For a paired samples t-test (e.g., pre-test and post-test on the same participants):

# Paired samples t-test
t.test(mydata$pretest, mydata$posttest, paired = TRUE)

Reading R Output

When you run t.test(), R returns something like this:

	Welch Two Sample t-test

data:  score by group
t = 2.45, df = 38.7, p-value = 0.019
alternative hypothesis: true difference in means is not equal to 0
95 percent confidence interval:
 0.85  9.15
sample estimates:
mean in group control  mean in group treatment
                 72.5                    77.5

Here is what matters:

  • t = 2.45 — the test statistic
  • df = 38.7 — degrees of freedom (Welch's correction adjusts this)
  • p-value = 0.019 — below .05, so the difference is statistically significant
  • Group means — control averaged 72.5, treatment averaged 77.5
  • 95% confidence interval — the true difference likely falls between 0.85 and 9.15

R does not automatically compute effect sizes, but you can get Cohen's d easily with the right package.

Recommended Packages

R's power comes from its packages — free add-ons that extend its capabilities. Install these early:

install.packages(c("tidyverse", "psych", "effectsize", "rstatix"))
  • tidyverse — A collection of packages for data manipulation and visualization. Includes dplyr for data wrangling and ggplot2 for publication-quality plots. This is the single most important package to learn.
  • psych — Built for behavioral science research. The describe() function gives you means, standard deviations, skewness, kurtosis, and more in one clean table. Also includes functions for reliability analysis and factor analysis.
  • effectsize — Calculates Cohen's d, Hedges' g, eta-squared, and other effect size measures directly from your test results.
  • rstatix — Provides pipe-friendly versions of common statistical tests. Makes it easier to run t-tests, ANOVAs, and correlations within a tidy workflow.

Tips for Beginners

  • Write scripts, not console commands. Always save your work in .R script files. This makes your analysis reproducible and shareable.
  • Google your errors. Every R user gets error messages constantly. Copy the error message into a search engine — someone has almost certainly had the same problem and solved it on Stack Overflow.
  • Start with tidyverse. Learning dplyr and ggplot2 early will make everything else easier. The tidyverse style is more readable than base R for most tasks.
  • Use projects. Create an RStudio Project for each research study. This keeps your files organized and makes file paths easier to manage.
  • Do not memorize — reference. Nobody remembers every function. Keep cheat sheets handy (RStudio publishes excellent ones for free) and look things up as needed.

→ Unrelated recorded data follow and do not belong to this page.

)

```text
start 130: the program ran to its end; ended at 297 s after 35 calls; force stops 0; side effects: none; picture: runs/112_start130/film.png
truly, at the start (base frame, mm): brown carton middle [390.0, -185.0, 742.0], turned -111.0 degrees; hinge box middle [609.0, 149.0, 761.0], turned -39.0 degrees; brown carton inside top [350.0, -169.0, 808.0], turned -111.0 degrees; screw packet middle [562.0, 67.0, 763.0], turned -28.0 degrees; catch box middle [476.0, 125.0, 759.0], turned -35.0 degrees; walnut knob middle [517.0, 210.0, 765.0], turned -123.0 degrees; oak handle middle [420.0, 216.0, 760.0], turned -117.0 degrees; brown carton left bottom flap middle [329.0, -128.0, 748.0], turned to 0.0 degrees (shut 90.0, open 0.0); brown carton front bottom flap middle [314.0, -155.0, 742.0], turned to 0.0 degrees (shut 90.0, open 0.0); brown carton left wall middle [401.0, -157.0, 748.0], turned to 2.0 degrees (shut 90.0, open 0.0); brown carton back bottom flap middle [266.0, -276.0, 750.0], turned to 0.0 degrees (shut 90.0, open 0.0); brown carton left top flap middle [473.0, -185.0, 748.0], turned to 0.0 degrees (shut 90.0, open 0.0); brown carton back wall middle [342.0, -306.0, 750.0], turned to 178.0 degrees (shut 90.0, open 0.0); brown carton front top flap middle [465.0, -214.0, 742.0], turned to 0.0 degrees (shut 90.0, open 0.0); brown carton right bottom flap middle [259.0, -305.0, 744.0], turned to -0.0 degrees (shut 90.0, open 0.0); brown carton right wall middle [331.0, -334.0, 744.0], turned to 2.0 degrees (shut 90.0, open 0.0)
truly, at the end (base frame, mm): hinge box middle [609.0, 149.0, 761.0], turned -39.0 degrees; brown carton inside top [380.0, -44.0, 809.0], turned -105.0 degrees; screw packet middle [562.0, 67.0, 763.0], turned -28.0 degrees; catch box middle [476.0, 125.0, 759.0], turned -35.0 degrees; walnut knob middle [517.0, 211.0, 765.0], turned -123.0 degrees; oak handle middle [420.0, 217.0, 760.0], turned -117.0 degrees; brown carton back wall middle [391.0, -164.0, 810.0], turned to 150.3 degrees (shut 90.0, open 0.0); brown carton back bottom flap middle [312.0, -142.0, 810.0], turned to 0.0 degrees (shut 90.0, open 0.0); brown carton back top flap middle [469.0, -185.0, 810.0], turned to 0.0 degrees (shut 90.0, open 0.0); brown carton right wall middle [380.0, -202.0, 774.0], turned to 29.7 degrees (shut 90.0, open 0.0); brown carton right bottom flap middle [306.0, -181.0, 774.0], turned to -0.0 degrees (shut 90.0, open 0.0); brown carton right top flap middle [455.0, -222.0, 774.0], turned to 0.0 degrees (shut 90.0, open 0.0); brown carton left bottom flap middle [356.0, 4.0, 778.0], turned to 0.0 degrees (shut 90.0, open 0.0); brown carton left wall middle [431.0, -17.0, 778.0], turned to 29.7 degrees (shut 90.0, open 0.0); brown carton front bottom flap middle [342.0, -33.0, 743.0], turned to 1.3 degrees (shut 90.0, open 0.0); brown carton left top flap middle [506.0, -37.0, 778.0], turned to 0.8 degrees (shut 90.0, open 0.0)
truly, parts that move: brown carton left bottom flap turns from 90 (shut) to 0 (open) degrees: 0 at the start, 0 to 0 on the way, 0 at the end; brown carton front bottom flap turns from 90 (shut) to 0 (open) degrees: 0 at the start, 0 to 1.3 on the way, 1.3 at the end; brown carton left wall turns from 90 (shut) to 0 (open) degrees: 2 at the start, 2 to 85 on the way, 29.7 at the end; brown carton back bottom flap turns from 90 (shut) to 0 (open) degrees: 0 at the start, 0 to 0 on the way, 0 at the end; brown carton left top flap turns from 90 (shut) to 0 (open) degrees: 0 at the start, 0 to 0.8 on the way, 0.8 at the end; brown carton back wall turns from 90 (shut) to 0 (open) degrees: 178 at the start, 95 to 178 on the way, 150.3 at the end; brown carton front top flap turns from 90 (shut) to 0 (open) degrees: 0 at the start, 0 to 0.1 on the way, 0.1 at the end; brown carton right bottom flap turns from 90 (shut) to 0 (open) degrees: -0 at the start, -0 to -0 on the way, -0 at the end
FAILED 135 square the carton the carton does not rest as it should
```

When You Need a Quick Calculation

Sometimes you just need a fast effect size or power analysis result without writing a full script — especially during a proposal defense or committee meeting. The free calculators on Subthesis let you compute effect sizes, power analyses, and reliability coefficients in your browser. They pair well with R for when you want to double-check a result or get a quick estimate before coding up the full analysis.

R has a steep first hour and a gentle slope after that. Write your first script, run your first t-test, and you will see why so many researchers swear by it.